Dicas para encontrar uma mulher neste nível:

- Não namore uma funcionária pública.

- Não namore uma profissional liberal, estilo free-lancer, jornalistas, designers, arquitetas, decoradoras, etc... (elas se acham felizes por não ter horários e chefes, mas justamente por isto poderão ter problemas em se relacionar com outras pessoas).

- Procure mulheres que trabalham em grandes empresas (quem sabe nesta você não encontra uma super executiva para sustentá-lo).

- Mude-se para uma cidade grande. E, mesmo assim, faça visitas regulares a São Paulo. É lá que a maioria dessas mulheres se encontram. E caso você arrume uma de lá, melhor ainda. Ela vai morar longe de você, vai ter dinheiro para pagar a sua própria passagem, e vocês só vão se ver durante dois dias na semana, com todo conforto possível. Este namoro é, de longe, o mais passível de durar.

- E agora vem a última dica, fundamental: Se você encontrar uma mulher dessas, não conte nem para o seu melhor amigo. Elas são raríssimas e tem altíssimo preço de mercado.

Já no segundo nível de mulheres flexíveis, temos as mais jovens, normalmente estudantes, que são flexíveis por questão de personalidade mesmo, e não porque a vida lhes encarregou de tomar essa decisão. Geralmente são universitárias, escolheram profissões difíceis ou que não têm muita perspectiva rentável a longo prazo. O perigo nessas mulheres é que elas dificilmente tiveram relacionamentos duradouros. Estão em busca de um homem que ensine mais do que aprenda. Pode ser uma experiência fantástica na cama, e substitui um bom analista.

Dicas para encontrar as mulheres deste nível:

- Tire sua roupa de ginástica do armário. Essas mulheres são frequentemente encontradas em parques e praças fazendo aula de Tai-chi ou Yoga. É bom começar a malhar também para aguentar o pique.

- Acostume-se a gostar de misto-quente com guaraná natural. Nos quiosques da universidade você vai encontrar dezenas delas lanchando.

- Procure os botecos vizinhos das faculdades, aqueles que têm nome começado por Vestibular, Academia, Faculdade, e que terminem em Aula, Série. Enfim, botecos com esses nomes absolutamente geniais. Elas estarão lá tomando cerveja com os amigos entre uma aula e outra. Com um bom papo você consegue facilmente convencê-la a matar aula, isto não é difícil.

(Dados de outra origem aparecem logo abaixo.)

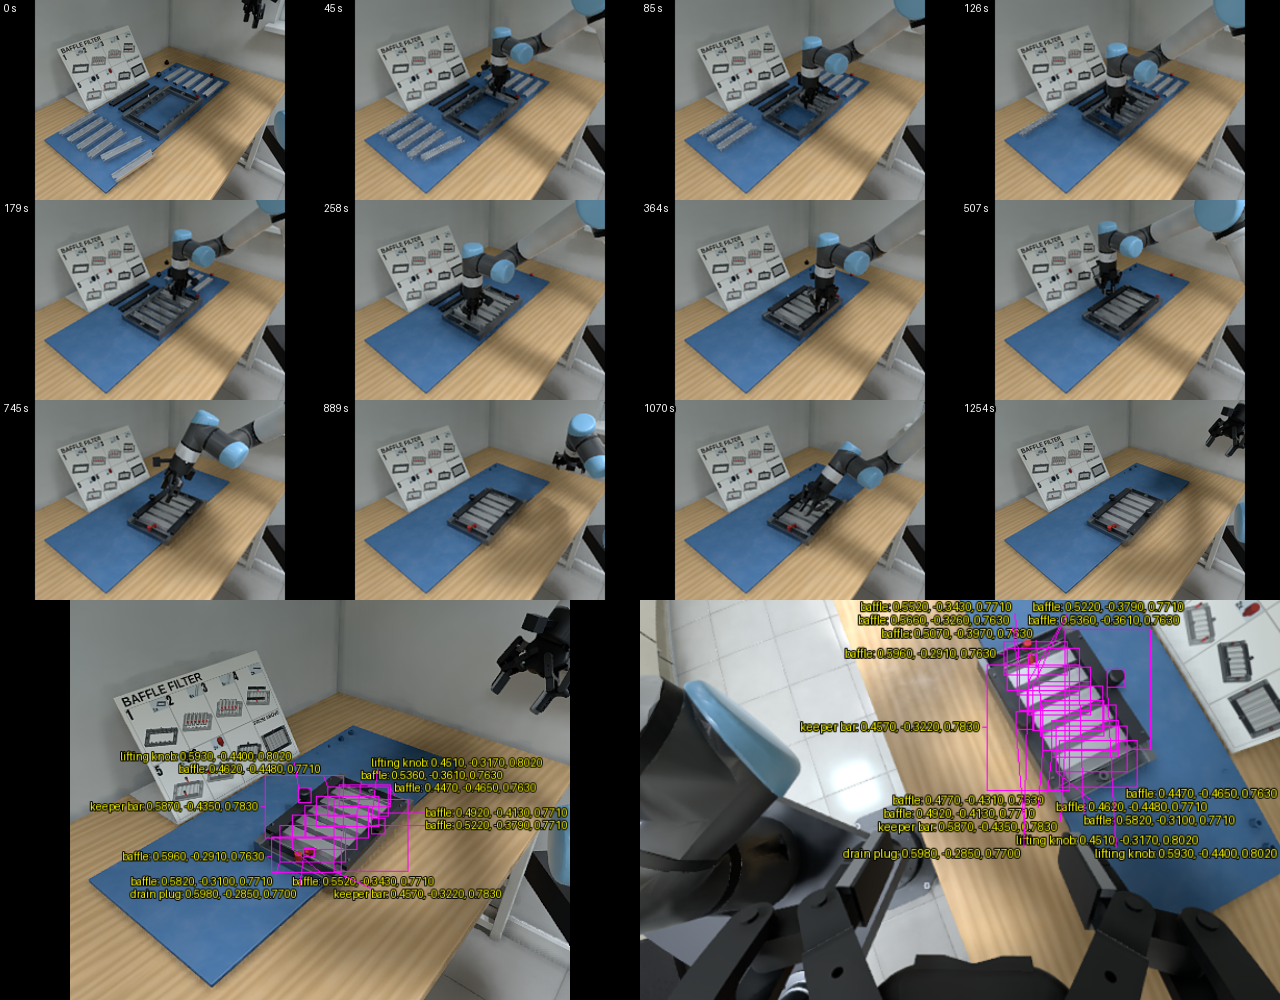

- Se você resolver fazer uma faculdade de novo para encontrar uma dessas mulheres, dê preferência para os cursos difíceis. Essas mulheres geralmente gostam de desafios. Opte por Engenharia Elétrica, Mecânica ou Civil. Física, matemática, astronomia, agronomia, filosofia. Mas nunca, jamais, escolha psicologia, nutrição ou enfermagem, e principalmente Ciências Sociais. Elas não estarão lá.

Dicas anotadas? Boa Sorte. Depois me conte se funcionou...

Um comentário:

Clara disse...

Gosto mesmo da forma como escreves...este post está hilariante.
Concordo contigo: quando olho para as mulheres à minha volta, não gosto do que vejo. Algumas mulheres, mesmo que tenham todo o sucesso do mundo, andam desesperadas para ter um homem ao seu lado. Não pelo amor e pelas sensações que podem sentir e partilhar, mas pelo estatudo de NÃO SOLTEIRAS, TIAS E SOLTEIRONAS QUE NINGUEM QUER. Que obsessão doentia, não achas?